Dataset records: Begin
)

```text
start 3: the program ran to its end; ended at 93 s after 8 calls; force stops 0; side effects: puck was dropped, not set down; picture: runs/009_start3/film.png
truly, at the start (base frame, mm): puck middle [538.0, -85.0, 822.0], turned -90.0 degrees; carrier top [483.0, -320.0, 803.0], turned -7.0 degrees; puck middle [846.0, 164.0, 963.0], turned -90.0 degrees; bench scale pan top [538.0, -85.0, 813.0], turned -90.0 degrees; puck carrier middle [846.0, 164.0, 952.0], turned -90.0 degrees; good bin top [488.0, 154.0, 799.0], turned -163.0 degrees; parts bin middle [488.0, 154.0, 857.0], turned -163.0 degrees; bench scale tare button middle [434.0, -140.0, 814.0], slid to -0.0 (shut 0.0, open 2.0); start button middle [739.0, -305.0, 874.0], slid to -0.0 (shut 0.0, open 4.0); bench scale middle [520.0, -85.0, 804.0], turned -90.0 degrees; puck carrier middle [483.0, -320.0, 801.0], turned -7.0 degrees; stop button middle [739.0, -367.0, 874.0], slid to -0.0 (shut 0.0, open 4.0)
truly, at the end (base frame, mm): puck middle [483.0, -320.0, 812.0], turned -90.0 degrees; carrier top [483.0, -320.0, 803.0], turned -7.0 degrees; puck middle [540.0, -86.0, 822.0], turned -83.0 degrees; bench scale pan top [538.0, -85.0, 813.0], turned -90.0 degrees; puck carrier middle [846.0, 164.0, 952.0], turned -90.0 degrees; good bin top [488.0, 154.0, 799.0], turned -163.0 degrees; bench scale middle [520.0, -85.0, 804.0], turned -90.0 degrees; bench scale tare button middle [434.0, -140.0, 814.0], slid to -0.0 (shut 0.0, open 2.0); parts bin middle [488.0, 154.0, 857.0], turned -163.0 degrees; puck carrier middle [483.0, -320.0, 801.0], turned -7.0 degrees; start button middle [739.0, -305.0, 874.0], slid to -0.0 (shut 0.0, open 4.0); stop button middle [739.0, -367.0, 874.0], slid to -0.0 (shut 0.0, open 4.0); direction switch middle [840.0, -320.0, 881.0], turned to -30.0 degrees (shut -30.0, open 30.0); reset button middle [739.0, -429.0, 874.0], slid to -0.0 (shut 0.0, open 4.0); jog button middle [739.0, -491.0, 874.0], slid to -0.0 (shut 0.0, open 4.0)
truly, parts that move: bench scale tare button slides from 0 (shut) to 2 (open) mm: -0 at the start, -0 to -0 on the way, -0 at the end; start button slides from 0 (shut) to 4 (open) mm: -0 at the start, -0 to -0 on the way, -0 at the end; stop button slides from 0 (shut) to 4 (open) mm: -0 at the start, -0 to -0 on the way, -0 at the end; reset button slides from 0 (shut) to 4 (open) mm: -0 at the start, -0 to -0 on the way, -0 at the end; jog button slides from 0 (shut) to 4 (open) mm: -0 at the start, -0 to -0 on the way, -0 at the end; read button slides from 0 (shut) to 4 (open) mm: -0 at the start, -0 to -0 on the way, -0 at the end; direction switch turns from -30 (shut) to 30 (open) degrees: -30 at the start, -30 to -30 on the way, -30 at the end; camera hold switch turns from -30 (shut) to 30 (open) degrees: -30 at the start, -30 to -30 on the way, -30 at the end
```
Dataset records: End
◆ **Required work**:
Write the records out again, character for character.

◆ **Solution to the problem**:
)

```text
start 3: the program ran to its end; ended at 93 s after 8 calls; force stops 0; side effects: puck was dropped, not set down; picture: runs/009_start3/film.png
truly, at the start (base frame, mm): puck middle [538.0, -85.0, 822.0], turned -90.0 degrees; carrier top [483.0, -320.0, 803.0], turned -7.0 degrees; puck middle [846.0, 164.0, 963.0], turned -90.0 degrees; bench scale pan top [538.0, -85.0, 813.0], turned -90.0 degrees; puck carrier middle [846.0, 164.0, 952.0], turned -90.0 degrees; good bin top [488.0, 154.0, 799.0], turned -163.0 degrees; parts bin middle [488.0, 154.0, 857.0], turned -163.0 degrees; bench scale tare button middle [434.0, -140.0, 814.0], slid to -0.0 (shut 0.0, open 2.0); start button middle [739.0, -305.0, 874.0], slid to -0.0 (shut 0.0, open 4.0); bench scale middle [520.0, -85.0, 804.0], turned -90.0 degrees; puck carrier middle [483.0, -320.0, 801.0], turned -7.0 degrees; stop button middle [739.0, -367.0, 874.0], slid to -0.0 (shut 0.0, open 4.0)
truly, at the end (base frame, mm): puck middle [483.0, -320.0, 812.0], turned -90.0 degrees; carrier top [483.0, -320.0, 803.0], turned -7.0 degrees; puck middle [540.0, -86.0, 822.0], turned -83.0 degrees; bench scale pan top [538.0, -85.0, 813.0], turned -90.0 degrees; puck carrier middle [846.0, 164.0, 952.0], turned -90.0 degrees; good bin top [488.0, 154.0, 799.0], turned -163.0 degrees; bench scale middle [520.0, -85.0, 804.0], turned -90.0 degrees; bench scale tare button middle [434.0, -140.0, 814.0], slid to -0.0 (shut 0.0, open 2.0); parts bin middle [488.0, 154.0, 857.0], turned -163.0 degrees; puck carrier middle [483.0, -320.0, 801.0], turned -7.0 degrees; start button middle [739.0, -305.0, 874.0], slid to -0.0 (shut 0.0, open 4.0); stop button middle [739.0, -367.0, 874.0], slid to -0.0 (shut 0.0, open 4.0); direction switch middle [840.0, -320.0, 881.0], turned to -30.0 degrees (shut -30.0, open 30.0); reset button middle [739.0, -429.0, 874.0], slid to -0.0 (shut 0.0, open 4.0); jog button middle [739.0, -491.0, 874.0], slid to -0.0 (shut 0.0, open 4.0)
truly, parts that move: bench scale tare button slides from 0 (shut) to 2 (open) mm: -0 at the start, -0 to -0 on the way, -0 at the end; start button slides from 0 (shut) to 4 (open) mm: -0 at the start, -0 to -0 on the way, -0 at the end; stop button slides from 0 (shut) to 4 (open) mm: -0 at the start, -0 to -0 on the way, -0 at the end; reset button slides from 0 (shut) to 4 (open) mm: -0 at the start, -0 to -0 on the way, -0 at the end; jog button slides from 0 (shut) to 4 (open) mm: -0 at the start, -0 to -0 on the way, -0 at the end; read button slides from 0 (shut) to 4 (open) mm: -0 at the start, -0 to -0 on the way, -0 at the end; direction switch turns from -30 (shut) to 30 (open) degrees: -30 at the start, -30 to -30 on the way, -30 at the end; camera hold switch turns from -30 (shut) to 30 (open) degrees: -30 at the start, -30 to -30 on the way, -30 at the end
```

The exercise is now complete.